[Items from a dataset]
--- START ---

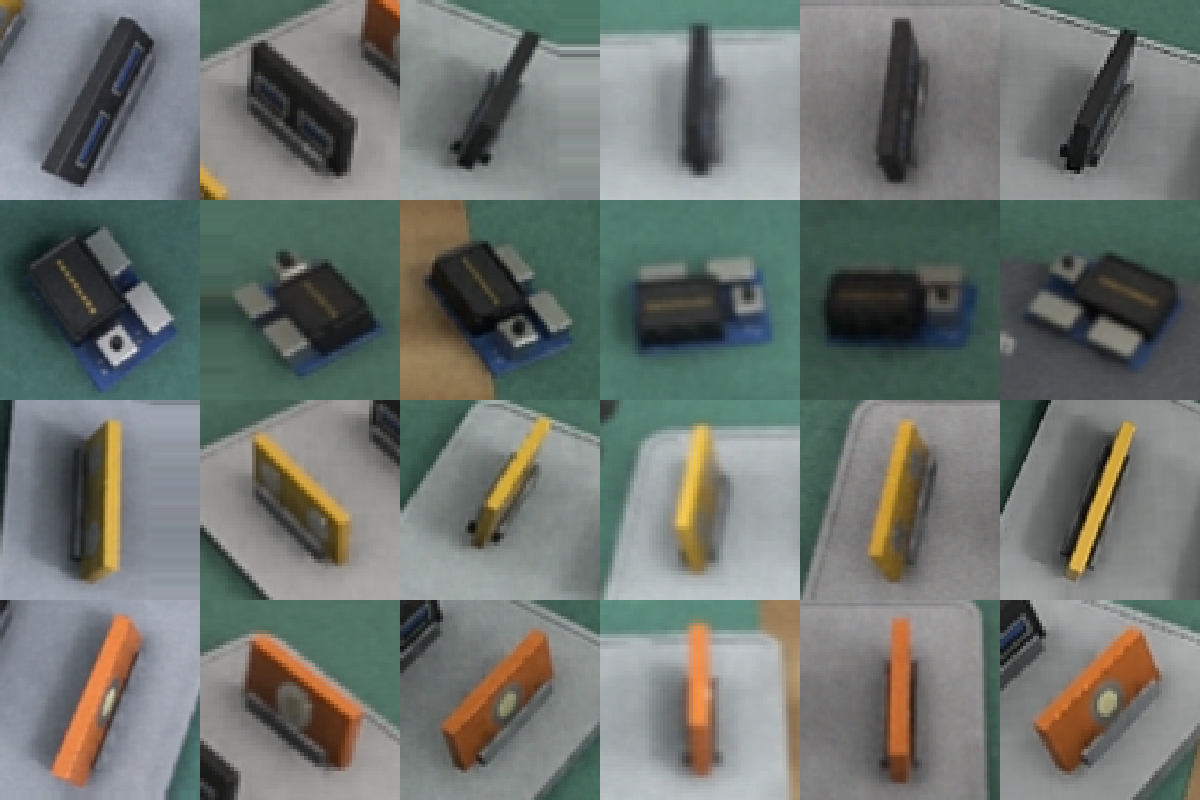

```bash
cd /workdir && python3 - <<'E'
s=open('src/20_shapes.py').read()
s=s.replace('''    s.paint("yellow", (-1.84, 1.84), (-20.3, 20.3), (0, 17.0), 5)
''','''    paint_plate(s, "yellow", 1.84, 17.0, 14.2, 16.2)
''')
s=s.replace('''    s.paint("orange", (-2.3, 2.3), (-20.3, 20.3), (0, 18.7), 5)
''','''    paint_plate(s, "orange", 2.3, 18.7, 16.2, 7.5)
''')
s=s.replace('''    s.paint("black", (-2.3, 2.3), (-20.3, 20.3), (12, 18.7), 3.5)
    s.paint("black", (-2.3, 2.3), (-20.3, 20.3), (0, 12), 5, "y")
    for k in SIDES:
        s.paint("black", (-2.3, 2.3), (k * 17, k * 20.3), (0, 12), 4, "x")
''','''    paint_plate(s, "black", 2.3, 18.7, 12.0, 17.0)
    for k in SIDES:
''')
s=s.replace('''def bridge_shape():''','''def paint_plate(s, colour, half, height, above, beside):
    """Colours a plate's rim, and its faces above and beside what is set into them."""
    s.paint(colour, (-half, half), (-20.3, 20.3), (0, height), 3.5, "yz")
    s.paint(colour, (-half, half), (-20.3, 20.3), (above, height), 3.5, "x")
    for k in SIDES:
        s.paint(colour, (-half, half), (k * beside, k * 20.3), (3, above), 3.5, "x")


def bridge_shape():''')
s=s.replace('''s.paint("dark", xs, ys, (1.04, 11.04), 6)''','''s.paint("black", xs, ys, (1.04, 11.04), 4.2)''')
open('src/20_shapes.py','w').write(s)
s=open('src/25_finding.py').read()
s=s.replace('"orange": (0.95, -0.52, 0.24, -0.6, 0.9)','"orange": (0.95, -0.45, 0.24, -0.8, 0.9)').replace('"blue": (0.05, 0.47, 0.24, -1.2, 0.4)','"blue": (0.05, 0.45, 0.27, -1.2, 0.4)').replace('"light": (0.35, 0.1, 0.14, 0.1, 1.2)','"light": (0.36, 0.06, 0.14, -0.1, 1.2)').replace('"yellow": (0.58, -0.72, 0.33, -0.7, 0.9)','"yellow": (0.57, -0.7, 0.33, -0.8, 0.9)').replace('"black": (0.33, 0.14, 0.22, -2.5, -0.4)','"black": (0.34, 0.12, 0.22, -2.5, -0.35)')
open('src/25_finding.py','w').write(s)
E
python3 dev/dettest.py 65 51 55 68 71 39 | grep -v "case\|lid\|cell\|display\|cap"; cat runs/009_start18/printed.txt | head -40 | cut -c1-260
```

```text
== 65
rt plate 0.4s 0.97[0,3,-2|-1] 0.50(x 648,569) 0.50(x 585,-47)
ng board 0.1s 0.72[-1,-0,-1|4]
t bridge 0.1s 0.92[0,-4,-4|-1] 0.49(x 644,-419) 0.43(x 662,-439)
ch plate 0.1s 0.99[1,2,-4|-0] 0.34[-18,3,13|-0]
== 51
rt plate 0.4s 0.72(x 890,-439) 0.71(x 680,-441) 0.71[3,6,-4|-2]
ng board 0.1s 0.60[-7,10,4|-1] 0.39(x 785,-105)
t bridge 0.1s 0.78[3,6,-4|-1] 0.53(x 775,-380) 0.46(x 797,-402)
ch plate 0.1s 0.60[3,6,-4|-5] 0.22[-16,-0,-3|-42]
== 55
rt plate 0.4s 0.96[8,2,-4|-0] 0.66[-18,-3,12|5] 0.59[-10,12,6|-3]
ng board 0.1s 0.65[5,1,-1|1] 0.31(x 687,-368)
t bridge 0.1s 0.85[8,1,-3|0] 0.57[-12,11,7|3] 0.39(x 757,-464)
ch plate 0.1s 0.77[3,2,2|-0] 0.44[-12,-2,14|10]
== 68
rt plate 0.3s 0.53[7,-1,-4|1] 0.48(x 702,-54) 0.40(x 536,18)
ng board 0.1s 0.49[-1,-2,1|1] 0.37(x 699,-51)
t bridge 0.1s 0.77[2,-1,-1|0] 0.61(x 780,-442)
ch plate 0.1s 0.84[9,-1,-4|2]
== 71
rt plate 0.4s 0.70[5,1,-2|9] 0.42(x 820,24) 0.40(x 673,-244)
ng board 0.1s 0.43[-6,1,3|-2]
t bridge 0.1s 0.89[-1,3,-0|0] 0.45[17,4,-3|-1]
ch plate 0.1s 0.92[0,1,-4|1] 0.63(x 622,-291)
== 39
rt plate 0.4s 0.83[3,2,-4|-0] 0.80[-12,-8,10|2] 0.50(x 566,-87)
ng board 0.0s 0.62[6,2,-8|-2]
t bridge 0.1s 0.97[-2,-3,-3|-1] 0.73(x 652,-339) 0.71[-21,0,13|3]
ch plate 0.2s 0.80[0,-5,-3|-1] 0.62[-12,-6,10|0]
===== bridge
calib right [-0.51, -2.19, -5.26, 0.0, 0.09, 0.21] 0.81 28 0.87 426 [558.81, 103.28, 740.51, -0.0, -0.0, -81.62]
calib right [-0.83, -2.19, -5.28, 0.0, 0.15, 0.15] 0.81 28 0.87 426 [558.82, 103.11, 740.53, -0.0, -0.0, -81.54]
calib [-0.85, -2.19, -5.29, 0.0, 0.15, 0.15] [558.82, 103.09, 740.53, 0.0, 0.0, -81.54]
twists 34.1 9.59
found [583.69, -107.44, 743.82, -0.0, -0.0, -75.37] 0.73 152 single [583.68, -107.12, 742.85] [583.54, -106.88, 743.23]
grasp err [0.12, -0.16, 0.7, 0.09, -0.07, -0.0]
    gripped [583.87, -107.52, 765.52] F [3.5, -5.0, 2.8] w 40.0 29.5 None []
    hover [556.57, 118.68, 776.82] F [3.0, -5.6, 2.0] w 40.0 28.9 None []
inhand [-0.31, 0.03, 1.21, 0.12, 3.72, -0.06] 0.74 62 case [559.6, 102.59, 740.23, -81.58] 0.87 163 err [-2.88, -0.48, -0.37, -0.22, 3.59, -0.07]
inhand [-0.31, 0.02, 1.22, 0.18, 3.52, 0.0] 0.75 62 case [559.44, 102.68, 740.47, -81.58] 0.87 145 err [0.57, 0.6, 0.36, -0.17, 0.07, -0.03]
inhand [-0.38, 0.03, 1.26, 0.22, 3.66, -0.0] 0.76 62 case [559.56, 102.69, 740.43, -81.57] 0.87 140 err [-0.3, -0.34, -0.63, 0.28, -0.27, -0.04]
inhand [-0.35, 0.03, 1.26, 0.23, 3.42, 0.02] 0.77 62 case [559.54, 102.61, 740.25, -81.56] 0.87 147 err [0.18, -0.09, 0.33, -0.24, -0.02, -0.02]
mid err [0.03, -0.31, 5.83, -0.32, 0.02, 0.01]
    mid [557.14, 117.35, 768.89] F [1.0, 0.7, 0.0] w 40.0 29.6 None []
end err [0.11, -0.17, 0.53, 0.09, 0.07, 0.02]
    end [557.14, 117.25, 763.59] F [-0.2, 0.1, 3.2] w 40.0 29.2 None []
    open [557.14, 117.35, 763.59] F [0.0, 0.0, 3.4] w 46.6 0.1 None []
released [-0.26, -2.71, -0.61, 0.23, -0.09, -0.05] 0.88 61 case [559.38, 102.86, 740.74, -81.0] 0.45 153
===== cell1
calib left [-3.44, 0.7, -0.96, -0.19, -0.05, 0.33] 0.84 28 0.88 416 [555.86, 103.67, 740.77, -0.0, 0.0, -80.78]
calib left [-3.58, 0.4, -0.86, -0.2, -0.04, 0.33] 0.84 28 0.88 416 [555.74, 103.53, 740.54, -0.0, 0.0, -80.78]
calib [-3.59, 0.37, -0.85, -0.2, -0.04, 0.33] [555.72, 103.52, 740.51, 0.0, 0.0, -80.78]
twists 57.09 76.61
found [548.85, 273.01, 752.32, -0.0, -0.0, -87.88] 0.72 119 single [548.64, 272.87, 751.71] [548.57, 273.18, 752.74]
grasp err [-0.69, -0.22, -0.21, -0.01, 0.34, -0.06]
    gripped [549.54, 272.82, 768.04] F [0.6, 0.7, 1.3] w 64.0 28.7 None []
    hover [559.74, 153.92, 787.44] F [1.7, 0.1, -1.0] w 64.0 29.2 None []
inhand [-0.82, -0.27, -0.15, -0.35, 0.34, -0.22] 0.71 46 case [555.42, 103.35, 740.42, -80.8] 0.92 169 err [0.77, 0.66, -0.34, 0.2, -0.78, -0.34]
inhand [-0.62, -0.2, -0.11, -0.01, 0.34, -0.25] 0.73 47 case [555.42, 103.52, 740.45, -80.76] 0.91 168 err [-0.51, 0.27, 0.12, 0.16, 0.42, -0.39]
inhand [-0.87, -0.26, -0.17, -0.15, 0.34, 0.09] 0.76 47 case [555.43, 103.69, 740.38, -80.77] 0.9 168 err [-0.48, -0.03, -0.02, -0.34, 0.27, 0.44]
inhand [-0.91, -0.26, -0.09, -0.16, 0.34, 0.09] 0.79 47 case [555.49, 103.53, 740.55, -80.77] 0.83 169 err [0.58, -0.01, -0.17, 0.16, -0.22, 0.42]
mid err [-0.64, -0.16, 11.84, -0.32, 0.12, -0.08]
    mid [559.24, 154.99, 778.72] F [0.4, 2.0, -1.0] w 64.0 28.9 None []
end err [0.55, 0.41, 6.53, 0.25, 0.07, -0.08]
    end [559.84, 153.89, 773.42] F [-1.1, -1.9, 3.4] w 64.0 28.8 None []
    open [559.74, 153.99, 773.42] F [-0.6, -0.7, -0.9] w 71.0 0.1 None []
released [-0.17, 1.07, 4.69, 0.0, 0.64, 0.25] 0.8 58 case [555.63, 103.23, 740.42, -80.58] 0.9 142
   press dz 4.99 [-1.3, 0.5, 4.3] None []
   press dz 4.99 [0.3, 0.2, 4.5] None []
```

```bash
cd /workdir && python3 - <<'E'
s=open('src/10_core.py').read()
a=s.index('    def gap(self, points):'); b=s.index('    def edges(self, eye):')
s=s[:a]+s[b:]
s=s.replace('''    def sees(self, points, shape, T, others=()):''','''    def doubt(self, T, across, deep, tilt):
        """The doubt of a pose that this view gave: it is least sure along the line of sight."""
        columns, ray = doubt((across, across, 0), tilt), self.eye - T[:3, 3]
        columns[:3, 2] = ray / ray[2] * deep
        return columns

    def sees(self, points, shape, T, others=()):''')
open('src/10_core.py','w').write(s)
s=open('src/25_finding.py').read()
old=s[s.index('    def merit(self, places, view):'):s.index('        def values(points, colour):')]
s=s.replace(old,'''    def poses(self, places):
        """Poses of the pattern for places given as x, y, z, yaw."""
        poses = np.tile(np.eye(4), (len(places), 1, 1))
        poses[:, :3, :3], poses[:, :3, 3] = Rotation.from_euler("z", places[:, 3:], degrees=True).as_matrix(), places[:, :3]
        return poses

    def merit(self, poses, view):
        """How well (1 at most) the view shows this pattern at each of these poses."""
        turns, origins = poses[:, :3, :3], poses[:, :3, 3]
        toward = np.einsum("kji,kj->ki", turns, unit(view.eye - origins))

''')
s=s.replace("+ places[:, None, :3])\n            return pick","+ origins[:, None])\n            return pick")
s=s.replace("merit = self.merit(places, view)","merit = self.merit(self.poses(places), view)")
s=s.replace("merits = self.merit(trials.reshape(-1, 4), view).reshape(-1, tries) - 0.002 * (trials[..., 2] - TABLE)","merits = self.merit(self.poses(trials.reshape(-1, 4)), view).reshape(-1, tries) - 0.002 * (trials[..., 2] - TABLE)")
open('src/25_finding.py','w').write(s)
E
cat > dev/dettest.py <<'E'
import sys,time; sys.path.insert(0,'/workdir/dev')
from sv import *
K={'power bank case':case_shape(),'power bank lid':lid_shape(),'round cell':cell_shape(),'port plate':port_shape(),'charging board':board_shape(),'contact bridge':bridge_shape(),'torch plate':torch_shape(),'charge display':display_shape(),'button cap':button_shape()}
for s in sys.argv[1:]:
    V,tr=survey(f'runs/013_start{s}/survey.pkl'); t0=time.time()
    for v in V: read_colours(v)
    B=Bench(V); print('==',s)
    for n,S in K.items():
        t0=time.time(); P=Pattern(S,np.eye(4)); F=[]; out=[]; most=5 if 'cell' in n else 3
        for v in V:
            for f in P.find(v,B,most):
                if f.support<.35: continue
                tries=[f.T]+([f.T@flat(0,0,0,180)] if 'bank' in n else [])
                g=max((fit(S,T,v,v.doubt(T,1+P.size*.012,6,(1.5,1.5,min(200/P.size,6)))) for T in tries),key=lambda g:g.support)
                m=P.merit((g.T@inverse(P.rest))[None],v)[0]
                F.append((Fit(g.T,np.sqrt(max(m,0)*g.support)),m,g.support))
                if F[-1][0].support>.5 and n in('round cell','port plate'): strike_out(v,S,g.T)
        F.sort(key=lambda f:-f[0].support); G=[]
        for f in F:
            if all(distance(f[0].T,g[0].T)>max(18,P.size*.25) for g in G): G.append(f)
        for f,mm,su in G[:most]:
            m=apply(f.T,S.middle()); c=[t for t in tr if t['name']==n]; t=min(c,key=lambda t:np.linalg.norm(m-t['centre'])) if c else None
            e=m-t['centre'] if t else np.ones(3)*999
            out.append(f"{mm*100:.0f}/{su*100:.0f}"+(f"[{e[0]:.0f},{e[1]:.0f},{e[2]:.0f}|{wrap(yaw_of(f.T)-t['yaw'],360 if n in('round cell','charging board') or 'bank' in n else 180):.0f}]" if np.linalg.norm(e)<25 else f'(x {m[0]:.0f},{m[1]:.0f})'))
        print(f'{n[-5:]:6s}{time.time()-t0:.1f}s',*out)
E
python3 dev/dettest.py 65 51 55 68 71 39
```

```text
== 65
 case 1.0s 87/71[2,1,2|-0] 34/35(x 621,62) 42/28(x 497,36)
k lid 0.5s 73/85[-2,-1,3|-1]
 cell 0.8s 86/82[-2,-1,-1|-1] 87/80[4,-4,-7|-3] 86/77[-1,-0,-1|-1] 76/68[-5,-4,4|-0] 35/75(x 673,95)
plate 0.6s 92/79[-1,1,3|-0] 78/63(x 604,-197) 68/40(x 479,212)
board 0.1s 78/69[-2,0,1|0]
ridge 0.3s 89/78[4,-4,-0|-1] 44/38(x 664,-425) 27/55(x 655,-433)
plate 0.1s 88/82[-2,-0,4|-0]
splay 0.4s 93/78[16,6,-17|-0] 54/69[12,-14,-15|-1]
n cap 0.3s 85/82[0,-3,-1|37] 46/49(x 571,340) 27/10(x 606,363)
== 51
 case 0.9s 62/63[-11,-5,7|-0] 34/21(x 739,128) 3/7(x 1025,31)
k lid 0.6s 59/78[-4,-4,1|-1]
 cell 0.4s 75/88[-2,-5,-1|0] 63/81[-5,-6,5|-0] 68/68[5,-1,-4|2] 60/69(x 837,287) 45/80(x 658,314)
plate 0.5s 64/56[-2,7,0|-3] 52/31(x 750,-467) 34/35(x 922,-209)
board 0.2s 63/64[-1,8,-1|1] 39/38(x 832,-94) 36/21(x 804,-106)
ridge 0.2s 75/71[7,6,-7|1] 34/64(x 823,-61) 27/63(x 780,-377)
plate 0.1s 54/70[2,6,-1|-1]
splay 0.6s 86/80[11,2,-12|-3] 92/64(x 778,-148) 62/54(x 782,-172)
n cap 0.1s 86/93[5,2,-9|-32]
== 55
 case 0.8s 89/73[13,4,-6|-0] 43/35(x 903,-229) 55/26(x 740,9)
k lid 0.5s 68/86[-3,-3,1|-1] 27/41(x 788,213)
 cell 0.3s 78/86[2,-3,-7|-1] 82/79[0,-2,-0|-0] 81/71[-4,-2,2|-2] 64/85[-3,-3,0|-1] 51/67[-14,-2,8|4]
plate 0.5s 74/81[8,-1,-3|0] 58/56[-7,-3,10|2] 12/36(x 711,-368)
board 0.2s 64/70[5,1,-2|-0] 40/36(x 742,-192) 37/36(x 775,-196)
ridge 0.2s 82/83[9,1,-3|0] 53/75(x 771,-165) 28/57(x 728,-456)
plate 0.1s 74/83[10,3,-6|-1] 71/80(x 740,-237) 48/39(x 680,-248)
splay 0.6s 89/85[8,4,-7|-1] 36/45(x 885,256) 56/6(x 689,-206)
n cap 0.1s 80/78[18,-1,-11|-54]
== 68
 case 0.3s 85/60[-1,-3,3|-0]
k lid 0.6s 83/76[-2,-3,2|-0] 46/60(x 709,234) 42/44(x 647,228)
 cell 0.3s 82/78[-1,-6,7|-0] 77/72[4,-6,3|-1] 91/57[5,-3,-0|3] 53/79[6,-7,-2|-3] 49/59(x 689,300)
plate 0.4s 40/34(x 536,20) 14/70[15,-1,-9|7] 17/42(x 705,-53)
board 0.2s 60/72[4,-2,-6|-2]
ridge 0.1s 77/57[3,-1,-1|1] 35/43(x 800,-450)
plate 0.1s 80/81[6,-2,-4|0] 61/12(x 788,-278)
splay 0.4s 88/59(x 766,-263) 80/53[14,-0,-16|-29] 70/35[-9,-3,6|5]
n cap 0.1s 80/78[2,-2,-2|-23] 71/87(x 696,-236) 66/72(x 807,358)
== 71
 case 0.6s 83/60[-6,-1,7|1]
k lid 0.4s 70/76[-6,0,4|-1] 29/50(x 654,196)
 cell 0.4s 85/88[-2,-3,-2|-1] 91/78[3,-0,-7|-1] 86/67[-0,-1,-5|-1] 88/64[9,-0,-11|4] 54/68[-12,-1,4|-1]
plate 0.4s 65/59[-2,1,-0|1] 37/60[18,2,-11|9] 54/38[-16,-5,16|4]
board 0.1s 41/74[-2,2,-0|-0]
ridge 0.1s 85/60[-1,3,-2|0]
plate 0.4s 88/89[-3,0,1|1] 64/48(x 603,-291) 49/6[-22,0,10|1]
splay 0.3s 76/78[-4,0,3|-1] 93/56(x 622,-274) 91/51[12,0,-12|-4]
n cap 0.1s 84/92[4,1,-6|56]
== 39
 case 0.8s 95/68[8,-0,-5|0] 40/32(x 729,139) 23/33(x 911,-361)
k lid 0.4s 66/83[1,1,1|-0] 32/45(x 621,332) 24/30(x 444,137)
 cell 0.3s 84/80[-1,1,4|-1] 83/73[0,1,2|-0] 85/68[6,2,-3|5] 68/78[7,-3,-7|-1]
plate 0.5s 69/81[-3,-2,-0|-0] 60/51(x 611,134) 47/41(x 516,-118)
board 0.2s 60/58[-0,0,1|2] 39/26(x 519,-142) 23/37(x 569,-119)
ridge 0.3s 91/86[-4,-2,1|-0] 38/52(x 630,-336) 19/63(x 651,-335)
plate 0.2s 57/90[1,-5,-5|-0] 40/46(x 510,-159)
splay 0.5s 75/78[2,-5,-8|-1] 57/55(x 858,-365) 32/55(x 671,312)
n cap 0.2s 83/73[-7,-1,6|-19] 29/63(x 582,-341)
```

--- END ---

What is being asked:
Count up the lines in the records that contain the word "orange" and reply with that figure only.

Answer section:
3